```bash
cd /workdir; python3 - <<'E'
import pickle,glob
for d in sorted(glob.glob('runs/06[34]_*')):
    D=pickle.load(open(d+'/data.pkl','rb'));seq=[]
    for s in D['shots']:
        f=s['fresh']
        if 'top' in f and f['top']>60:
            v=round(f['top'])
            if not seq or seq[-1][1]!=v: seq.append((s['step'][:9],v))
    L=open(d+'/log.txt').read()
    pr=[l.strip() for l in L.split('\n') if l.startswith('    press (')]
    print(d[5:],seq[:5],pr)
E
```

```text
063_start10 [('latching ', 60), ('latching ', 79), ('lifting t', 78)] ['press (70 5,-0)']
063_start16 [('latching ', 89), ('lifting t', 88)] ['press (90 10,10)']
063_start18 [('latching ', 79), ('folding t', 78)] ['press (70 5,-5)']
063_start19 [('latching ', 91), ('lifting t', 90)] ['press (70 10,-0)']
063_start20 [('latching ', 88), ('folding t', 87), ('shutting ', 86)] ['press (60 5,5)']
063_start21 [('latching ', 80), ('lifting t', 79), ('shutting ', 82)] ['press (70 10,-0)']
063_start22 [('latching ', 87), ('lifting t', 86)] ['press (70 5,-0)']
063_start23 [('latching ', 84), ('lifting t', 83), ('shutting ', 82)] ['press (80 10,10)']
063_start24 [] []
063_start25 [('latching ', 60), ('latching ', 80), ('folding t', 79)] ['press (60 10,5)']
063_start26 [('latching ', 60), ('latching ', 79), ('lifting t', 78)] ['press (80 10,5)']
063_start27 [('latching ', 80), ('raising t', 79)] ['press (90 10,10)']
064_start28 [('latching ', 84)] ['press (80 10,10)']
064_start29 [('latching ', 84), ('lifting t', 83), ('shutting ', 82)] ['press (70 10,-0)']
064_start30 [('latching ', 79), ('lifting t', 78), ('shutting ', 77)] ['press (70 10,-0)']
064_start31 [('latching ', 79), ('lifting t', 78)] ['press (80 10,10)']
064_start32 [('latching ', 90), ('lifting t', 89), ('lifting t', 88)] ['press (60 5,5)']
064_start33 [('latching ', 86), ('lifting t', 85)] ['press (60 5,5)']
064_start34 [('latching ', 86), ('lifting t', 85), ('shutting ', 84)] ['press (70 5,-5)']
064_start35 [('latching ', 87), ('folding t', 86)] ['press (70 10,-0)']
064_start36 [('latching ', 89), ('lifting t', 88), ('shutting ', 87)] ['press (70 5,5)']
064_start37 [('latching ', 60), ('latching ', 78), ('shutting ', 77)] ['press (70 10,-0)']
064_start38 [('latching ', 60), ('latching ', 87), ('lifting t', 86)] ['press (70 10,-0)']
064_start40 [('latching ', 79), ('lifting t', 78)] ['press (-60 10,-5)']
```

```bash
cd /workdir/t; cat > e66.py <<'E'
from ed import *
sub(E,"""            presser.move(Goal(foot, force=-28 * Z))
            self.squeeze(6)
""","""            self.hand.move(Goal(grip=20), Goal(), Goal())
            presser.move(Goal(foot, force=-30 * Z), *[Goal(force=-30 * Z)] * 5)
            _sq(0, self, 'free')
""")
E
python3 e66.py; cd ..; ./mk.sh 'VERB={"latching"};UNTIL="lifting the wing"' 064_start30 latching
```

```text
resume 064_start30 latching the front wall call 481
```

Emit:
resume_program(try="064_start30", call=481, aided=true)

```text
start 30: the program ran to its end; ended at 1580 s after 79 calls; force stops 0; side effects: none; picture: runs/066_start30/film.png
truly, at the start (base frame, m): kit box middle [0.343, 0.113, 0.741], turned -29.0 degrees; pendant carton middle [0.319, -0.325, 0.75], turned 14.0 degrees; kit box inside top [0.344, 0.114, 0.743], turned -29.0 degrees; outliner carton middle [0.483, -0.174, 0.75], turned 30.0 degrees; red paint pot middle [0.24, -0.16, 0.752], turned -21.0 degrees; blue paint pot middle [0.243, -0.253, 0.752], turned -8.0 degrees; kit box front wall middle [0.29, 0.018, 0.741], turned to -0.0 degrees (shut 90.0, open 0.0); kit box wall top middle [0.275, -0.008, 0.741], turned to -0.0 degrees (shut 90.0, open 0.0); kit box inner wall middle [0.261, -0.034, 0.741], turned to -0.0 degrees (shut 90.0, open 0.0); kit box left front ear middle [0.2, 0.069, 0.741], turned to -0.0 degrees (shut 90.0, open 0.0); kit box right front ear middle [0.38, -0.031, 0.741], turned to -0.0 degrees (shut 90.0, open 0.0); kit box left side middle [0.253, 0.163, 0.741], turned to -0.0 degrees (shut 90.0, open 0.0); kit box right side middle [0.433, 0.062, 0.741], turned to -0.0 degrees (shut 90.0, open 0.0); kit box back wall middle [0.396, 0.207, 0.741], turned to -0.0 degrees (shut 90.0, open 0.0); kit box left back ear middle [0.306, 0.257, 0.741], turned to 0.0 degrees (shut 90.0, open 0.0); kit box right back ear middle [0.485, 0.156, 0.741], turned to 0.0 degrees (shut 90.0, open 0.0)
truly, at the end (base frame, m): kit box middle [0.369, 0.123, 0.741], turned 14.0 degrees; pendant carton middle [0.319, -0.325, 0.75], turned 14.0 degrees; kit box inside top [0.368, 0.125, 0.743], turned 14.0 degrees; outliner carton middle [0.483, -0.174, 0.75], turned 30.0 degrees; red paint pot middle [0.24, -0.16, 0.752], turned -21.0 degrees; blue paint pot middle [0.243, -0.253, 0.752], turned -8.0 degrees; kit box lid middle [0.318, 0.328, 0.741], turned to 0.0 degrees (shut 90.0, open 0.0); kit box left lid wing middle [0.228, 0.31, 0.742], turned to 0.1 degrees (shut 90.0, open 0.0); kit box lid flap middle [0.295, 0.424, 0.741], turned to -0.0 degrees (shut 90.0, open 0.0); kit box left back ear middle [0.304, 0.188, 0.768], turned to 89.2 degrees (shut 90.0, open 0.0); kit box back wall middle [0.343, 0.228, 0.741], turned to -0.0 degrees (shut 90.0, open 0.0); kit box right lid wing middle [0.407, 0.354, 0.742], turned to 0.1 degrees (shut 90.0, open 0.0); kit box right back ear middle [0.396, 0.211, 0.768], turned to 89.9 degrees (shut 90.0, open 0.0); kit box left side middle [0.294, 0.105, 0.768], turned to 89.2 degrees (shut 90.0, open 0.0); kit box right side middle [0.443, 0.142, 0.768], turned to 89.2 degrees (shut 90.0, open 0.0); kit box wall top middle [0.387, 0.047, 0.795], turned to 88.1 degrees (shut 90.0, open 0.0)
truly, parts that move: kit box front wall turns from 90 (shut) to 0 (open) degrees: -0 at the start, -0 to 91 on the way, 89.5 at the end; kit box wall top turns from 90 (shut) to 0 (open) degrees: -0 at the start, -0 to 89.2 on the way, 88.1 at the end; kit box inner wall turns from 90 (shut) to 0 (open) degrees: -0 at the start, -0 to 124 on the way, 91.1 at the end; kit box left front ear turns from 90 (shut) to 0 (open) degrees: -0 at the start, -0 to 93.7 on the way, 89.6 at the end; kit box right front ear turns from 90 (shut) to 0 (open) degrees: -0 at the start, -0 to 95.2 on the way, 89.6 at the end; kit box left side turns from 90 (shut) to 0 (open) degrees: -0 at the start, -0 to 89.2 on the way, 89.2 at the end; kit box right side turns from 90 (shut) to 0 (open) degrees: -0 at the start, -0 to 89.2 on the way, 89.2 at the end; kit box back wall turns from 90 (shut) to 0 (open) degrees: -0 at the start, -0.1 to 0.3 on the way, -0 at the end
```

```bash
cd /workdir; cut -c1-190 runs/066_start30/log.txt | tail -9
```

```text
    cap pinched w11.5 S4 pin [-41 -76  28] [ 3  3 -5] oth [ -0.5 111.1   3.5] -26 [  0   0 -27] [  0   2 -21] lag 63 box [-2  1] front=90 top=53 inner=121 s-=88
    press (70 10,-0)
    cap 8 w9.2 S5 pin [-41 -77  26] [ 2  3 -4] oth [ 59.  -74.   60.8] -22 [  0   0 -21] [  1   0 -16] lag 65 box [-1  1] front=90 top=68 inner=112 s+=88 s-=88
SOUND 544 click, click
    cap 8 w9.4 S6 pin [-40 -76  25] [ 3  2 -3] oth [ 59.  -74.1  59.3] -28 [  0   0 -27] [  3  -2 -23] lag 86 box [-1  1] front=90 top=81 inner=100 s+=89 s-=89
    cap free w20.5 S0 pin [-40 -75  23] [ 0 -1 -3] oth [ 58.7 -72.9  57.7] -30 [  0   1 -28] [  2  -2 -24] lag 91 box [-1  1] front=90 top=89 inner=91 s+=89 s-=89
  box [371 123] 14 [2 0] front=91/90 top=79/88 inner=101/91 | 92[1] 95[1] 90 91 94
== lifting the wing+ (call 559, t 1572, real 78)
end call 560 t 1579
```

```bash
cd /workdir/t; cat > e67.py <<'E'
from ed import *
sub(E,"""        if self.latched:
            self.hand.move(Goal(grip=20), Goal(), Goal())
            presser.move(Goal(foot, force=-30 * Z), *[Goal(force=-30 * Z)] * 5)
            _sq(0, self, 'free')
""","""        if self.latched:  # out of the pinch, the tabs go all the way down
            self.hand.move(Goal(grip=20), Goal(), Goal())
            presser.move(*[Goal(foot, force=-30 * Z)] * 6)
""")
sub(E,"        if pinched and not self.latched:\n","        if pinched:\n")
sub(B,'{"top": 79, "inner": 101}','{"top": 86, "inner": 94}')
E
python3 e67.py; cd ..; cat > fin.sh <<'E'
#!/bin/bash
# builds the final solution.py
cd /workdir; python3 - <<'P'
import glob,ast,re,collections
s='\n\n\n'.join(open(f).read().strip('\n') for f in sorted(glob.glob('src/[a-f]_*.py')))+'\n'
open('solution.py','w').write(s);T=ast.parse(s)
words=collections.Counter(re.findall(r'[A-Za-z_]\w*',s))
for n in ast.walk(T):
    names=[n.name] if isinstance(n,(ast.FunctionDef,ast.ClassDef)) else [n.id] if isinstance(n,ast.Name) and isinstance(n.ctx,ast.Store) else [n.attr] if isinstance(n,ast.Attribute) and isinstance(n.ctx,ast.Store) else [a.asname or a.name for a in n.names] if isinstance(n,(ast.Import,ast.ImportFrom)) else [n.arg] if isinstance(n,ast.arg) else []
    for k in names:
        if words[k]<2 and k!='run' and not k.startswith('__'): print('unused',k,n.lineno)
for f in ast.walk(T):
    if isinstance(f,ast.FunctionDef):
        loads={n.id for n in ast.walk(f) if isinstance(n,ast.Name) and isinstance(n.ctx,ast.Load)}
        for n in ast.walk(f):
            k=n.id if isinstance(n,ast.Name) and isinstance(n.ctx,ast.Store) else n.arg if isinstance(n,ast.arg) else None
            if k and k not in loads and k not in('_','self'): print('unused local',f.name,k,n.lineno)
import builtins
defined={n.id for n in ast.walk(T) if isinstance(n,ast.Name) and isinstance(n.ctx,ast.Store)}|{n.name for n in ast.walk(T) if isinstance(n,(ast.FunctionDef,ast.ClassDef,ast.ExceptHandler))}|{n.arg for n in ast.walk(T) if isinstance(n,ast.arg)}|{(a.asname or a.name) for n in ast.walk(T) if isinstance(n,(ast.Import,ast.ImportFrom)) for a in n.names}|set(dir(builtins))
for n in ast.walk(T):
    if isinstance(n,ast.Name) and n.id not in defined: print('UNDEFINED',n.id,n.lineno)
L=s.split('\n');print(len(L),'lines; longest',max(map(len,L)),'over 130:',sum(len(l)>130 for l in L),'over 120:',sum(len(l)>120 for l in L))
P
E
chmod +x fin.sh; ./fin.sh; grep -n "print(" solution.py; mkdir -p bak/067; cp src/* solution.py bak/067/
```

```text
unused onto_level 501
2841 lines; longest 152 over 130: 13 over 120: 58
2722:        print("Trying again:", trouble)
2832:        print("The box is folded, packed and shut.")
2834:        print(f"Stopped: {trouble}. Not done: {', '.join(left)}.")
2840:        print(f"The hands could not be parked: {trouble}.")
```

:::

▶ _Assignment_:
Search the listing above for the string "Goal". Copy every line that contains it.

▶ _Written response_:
sub(E,"""            presser.move(Goal(foot, force=-28 * Z))
""","""            self.hand.move(Goal(grip=20), Goal(), Goal())
            presser.move(Goal(foot, force=-30 * Z), *[Goal(force=-30 * Z)] * 5)
            self.hand.move(Goal(grip=20), Goal(), Goal())
            presser.move(Goal(foot, force=-30 * Z), *[Goal(force=-30 * Z)] * 5)
            self.hand.move(Goal(grip=20), Goal(), Goal())
            presser.move(*[Goal(foot, force=-30 * Z)] * 6)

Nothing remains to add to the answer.